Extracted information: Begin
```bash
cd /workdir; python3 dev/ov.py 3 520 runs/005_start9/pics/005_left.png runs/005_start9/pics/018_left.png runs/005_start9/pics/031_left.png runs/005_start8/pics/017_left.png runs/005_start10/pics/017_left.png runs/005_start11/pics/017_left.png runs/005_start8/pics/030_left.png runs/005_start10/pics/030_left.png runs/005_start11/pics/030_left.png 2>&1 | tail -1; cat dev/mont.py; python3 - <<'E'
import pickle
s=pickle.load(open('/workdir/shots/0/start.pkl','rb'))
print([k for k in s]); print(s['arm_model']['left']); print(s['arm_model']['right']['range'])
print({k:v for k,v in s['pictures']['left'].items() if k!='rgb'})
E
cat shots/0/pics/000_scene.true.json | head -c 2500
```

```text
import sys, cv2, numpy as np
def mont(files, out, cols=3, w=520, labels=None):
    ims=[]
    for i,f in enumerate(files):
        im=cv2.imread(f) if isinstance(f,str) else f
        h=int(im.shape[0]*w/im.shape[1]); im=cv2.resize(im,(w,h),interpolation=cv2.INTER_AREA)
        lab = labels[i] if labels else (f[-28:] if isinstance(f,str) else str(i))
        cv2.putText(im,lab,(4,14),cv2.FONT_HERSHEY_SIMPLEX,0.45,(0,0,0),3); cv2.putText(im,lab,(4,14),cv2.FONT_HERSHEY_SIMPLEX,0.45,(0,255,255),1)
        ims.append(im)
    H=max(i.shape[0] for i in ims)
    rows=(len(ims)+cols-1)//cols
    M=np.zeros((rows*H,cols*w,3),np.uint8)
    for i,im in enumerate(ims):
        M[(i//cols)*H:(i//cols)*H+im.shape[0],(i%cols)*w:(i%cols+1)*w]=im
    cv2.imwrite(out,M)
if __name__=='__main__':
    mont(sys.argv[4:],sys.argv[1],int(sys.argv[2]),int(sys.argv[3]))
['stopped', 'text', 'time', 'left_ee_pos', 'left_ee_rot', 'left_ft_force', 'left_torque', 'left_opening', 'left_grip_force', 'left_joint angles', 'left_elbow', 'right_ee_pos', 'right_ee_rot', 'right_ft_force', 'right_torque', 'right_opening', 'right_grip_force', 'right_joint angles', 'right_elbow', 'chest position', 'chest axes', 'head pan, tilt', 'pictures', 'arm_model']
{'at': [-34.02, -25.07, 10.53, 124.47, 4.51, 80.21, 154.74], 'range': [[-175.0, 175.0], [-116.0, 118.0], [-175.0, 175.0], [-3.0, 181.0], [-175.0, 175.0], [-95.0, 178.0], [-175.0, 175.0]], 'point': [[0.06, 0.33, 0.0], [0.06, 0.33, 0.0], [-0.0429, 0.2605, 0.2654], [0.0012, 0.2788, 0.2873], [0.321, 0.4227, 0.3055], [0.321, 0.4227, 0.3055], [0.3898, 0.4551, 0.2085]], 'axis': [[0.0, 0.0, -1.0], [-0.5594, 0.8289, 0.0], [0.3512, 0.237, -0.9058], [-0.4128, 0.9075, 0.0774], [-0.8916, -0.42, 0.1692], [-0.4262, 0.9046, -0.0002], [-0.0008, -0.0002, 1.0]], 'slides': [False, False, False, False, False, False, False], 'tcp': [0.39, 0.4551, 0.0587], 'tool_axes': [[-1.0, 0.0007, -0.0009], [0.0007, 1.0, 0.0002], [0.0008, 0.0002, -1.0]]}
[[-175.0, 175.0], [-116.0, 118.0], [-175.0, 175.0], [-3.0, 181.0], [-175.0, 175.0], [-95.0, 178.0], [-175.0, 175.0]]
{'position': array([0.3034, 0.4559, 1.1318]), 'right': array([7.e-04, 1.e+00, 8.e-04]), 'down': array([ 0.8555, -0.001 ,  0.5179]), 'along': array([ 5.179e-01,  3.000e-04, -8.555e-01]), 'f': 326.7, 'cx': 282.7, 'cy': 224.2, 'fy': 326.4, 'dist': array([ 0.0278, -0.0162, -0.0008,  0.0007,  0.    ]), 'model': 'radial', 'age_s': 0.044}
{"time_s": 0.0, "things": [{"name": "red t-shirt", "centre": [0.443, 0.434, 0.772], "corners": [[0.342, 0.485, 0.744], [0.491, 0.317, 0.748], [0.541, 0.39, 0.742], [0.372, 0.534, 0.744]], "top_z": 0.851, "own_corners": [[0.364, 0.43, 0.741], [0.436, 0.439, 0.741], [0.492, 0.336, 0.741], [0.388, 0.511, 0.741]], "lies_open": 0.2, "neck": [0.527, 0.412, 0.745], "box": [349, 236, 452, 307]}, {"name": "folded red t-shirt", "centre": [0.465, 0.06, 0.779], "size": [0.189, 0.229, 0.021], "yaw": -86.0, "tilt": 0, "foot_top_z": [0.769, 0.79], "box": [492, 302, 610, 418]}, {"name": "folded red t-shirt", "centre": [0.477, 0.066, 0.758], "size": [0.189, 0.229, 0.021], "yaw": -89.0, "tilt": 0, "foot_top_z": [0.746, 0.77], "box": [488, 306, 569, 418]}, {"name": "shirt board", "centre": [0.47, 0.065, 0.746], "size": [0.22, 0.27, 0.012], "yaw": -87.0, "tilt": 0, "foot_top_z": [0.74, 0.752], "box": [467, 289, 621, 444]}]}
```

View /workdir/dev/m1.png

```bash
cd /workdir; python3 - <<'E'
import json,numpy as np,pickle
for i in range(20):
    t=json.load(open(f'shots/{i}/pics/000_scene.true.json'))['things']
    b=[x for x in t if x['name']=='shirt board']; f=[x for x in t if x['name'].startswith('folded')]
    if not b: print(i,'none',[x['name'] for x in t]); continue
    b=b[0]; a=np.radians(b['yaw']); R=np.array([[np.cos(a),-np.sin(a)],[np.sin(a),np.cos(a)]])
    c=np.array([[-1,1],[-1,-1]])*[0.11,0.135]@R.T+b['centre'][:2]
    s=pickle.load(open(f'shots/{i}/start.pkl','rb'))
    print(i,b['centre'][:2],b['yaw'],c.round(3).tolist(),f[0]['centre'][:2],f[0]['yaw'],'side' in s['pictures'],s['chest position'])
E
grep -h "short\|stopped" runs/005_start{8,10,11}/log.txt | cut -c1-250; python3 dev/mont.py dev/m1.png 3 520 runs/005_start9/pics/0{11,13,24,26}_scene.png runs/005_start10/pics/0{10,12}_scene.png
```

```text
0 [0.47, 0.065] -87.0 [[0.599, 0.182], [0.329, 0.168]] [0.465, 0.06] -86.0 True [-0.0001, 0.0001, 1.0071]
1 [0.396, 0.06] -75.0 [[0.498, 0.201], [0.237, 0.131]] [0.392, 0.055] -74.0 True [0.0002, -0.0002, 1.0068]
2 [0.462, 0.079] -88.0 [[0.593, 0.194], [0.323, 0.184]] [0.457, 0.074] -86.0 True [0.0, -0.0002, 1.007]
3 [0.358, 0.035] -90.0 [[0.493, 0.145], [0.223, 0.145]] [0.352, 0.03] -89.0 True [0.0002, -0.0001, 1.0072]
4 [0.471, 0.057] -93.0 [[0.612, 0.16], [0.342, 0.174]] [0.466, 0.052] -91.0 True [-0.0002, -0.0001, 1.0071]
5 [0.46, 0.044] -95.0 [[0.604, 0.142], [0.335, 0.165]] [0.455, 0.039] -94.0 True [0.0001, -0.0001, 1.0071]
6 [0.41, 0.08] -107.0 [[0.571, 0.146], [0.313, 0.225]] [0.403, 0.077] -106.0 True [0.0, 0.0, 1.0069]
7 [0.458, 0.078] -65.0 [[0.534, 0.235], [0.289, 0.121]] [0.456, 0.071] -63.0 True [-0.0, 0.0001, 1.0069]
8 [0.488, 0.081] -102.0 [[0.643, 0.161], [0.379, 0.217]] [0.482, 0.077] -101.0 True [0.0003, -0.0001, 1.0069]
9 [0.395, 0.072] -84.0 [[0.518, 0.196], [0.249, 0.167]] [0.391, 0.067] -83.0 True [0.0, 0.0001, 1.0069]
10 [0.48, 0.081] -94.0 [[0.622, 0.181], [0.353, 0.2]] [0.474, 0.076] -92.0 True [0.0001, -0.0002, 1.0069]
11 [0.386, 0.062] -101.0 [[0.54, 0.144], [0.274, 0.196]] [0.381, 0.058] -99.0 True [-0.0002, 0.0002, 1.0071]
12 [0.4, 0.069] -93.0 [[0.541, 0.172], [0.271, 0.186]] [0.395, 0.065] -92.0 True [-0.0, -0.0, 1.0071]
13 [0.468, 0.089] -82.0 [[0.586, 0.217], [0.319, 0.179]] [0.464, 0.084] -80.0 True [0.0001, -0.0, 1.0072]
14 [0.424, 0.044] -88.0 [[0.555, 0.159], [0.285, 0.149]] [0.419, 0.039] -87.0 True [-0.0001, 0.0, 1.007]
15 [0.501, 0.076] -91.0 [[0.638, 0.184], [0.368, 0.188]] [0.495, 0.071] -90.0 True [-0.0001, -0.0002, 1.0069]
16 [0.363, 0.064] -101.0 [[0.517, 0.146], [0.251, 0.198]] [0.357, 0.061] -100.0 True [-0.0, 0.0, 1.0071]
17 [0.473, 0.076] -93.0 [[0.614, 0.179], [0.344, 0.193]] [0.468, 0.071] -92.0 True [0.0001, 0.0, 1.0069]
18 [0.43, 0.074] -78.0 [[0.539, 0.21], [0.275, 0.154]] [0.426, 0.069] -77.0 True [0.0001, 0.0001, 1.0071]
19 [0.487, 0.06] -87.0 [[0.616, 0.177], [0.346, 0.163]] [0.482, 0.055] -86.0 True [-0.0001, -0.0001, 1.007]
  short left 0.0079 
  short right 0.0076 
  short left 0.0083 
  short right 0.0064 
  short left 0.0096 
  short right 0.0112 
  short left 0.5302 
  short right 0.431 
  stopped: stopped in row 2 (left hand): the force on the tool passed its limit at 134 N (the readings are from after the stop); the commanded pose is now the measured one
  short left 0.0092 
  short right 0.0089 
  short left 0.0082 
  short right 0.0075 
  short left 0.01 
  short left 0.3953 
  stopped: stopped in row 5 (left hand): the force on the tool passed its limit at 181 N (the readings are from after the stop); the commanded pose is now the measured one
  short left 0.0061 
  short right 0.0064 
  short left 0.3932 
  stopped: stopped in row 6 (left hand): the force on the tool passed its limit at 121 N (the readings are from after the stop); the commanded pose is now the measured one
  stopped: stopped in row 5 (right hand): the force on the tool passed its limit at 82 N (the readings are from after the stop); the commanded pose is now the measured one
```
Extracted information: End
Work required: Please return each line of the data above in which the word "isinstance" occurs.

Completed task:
        im=cv2.imread(f) if isinstance(f,str) else f
        lab = labels[i] if labels else (f[-28:] if isinstance(f,str) else str(i))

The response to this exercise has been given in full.